Archetypes 1: The Erl-King (2018, watercolour)

This series makes a deeper exploration of themes seen emerging from the ‘landscape of the soul’ concept elaborated in Landscapes 6: The House In The Woods.

Drawing on Jungian notions of mythic archetypes as the deep structures of culture, society and the human soul, The Erl-King opens the series with a dark and driving work inspired by Goethe’s poem, itself based on a German legend and famously set to music by Schubert. The father and son appear as diminutive figures of light within a maelstrom of dark colour that seems to eat away at them even as they gallop through the whirling forces that surround them.

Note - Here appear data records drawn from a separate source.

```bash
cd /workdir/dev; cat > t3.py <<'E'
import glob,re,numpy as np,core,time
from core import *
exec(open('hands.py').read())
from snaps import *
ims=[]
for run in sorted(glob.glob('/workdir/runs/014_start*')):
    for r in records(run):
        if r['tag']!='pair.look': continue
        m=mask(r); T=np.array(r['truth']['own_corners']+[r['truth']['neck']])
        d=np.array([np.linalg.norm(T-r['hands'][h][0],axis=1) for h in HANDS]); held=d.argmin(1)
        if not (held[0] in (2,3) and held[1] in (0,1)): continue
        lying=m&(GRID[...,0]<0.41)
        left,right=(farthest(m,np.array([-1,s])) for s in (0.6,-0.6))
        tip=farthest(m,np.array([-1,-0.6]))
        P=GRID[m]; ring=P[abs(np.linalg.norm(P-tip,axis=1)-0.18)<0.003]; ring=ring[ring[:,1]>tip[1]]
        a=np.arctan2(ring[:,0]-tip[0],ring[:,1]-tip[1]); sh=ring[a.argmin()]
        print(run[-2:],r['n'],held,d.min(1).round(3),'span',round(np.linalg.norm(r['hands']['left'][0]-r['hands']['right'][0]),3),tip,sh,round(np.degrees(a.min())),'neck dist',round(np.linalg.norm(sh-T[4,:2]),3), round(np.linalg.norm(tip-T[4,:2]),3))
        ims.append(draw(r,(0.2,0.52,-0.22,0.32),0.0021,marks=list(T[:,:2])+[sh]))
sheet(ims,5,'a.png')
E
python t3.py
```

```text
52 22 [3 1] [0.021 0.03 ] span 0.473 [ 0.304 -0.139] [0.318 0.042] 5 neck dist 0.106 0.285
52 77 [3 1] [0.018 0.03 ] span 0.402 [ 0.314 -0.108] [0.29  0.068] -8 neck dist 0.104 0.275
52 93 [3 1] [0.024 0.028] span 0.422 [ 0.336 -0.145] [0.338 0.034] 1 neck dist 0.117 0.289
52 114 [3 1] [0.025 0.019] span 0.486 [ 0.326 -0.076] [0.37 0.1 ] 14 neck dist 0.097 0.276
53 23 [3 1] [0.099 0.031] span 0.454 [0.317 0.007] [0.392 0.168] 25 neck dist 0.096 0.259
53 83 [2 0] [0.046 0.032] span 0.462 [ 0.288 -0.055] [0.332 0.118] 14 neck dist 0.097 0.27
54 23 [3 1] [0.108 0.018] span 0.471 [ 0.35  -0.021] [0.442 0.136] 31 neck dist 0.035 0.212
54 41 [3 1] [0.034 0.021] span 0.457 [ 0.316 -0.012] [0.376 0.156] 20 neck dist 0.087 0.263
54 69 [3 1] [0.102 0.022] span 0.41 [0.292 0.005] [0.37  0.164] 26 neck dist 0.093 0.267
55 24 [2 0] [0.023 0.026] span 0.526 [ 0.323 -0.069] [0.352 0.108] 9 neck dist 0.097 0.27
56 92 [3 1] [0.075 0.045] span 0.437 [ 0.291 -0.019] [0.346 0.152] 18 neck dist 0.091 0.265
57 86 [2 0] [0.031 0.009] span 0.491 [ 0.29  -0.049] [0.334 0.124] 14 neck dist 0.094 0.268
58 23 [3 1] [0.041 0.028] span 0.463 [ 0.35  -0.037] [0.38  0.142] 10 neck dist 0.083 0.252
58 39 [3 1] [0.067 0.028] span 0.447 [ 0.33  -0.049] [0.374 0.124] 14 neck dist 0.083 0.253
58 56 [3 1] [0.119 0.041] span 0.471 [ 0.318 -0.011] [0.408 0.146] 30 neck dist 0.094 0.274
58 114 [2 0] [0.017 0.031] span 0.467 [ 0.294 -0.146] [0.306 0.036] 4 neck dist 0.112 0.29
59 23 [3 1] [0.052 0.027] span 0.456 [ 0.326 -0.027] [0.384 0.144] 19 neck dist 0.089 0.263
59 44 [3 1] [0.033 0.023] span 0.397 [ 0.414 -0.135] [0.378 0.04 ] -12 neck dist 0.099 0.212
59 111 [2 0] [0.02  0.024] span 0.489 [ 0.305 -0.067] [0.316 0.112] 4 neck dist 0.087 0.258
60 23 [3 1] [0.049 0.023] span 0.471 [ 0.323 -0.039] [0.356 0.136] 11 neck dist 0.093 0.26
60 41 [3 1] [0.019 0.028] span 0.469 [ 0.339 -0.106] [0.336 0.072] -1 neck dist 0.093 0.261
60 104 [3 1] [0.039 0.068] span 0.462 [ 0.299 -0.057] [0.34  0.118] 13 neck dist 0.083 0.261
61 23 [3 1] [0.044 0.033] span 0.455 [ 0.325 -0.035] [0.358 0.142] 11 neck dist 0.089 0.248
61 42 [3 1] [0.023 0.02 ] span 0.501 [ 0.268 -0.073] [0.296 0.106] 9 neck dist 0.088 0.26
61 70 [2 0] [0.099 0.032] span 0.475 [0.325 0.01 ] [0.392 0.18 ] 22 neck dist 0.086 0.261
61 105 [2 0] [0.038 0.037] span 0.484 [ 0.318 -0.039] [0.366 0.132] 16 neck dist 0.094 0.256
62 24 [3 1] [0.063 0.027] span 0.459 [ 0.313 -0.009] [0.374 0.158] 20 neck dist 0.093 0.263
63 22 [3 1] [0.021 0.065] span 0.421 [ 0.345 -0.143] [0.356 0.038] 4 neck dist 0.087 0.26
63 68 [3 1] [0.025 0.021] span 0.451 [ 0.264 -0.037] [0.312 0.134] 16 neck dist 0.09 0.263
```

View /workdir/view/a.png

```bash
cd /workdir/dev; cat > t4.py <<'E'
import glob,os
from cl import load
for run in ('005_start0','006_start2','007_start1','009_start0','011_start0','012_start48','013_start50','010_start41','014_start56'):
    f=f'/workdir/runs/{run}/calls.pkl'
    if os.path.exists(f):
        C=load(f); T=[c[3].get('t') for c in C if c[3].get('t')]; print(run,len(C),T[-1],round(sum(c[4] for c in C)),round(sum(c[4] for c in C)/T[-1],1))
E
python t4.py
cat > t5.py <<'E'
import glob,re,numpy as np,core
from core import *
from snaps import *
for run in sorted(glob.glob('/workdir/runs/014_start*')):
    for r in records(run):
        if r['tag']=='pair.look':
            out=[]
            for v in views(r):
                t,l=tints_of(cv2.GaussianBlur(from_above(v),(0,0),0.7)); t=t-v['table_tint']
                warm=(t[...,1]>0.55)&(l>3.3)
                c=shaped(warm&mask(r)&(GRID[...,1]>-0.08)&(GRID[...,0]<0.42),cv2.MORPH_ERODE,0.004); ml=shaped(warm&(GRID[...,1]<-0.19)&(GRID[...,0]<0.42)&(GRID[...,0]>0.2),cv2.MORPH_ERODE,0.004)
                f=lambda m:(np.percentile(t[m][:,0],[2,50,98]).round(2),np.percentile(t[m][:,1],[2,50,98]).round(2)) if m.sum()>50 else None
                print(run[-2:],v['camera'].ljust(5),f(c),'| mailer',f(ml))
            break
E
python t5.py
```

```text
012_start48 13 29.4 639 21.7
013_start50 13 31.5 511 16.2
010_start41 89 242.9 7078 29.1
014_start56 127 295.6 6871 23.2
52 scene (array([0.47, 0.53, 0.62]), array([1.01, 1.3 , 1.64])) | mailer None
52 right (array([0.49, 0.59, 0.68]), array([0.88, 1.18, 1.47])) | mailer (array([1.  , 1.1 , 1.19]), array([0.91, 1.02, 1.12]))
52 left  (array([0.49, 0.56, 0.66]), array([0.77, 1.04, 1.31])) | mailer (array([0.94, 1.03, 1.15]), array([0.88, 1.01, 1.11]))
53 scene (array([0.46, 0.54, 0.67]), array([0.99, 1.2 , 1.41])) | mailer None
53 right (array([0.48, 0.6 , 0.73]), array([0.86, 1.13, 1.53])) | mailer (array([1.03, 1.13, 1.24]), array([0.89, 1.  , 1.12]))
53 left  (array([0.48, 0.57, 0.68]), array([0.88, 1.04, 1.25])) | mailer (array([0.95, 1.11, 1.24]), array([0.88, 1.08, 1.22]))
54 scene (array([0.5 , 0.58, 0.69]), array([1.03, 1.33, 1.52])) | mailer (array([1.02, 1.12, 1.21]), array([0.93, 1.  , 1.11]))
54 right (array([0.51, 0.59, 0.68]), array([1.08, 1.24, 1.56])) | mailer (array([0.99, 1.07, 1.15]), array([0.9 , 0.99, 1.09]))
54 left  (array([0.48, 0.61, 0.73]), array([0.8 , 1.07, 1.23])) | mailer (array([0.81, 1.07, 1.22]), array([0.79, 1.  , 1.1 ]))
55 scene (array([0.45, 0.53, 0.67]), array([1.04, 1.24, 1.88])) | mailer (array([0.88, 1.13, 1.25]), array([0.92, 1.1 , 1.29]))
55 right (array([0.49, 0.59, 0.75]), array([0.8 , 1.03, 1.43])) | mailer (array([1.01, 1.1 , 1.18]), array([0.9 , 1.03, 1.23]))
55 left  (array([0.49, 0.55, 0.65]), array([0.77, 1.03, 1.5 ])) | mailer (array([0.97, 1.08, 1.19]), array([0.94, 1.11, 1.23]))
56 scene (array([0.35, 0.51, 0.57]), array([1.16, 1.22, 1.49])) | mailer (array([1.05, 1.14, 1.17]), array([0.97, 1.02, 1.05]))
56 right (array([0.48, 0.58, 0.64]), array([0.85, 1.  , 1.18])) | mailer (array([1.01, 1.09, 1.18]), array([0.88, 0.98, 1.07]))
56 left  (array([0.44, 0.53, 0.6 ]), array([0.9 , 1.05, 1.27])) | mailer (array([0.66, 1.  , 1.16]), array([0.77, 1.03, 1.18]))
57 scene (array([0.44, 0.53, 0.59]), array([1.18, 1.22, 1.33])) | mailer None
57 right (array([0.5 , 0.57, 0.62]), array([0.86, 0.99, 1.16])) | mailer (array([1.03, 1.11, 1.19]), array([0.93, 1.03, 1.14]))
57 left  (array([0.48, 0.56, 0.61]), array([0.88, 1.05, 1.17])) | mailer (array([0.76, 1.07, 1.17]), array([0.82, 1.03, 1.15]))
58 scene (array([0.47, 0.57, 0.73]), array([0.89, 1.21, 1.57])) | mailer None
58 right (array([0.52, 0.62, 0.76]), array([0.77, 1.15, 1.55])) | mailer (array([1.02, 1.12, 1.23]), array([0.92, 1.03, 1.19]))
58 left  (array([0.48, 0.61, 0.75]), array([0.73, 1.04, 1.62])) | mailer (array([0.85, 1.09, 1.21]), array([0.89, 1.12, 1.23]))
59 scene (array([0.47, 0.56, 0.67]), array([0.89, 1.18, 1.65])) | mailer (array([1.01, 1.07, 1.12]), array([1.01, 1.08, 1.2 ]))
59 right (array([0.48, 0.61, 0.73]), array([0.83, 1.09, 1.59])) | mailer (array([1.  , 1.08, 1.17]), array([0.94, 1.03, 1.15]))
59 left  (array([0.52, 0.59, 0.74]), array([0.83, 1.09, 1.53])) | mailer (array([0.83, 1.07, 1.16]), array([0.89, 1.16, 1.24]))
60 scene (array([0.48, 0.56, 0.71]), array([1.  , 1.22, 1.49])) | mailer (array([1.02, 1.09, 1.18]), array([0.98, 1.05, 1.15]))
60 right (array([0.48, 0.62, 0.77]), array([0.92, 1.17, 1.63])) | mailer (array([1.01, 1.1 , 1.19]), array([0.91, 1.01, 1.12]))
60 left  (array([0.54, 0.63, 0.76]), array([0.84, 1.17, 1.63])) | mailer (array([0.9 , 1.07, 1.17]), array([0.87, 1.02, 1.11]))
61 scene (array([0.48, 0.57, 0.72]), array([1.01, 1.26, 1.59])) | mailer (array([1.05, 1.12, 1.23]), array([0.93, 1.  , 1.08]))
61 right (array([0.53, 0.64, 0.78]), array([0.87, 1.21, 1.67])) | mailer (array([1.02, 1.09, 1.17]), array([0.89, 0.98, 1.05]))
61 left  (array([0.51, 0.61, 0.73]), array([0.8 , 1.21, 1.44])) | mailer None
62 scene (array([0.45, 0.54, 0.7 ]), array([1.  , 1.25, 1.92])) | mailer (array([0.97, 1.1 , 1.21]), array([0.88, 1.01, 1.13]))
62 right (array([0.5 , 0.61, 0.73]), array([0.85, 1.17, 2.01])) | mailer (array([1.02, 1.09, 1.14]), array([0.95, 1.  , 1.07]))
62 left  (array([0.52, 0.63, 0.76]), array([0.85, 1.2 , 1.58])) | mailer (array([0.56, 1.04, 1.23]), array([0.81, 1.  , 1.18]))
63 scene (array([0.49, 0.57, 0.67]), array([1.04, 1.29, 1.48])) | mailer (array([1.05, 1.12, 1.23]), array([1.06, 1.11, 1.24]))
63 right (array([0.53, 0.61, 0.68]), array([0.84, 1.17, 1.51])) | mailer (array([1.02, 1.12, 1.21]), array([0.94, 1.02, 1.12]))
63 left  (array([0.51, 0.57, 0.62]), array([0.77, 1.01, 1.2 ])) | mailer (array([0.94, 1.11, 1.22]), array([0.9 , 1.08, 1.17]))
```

At first glance the piece reads as a meditation on the role of the father in mediating between the child and the world, and the grief inevitable in each father’s gradual realisation that the child cannot – and perhaps should not – be perfectly protected from the world he or she seeks to join. But from another perspective the strong Mitteleuropäische cultural allusions could also be seen as a response to the contemporary contest between a dominant post-national ‘cosmopolitan’ culture of the globalisers and an emerging, oft-demonised and sometimes reactionary politics of place, belonging and cultural specificity.

In referencing a distinctively Romantic German artistic tradition while also asserting an artist’s right to work and allude cross-culturally, here the artist stakes a claim for a middle way in which cultures are not rendered blandly homogeneous in a post-national world of consumer choices, nor yet ringfenced and left to atrophy in nativist isolation.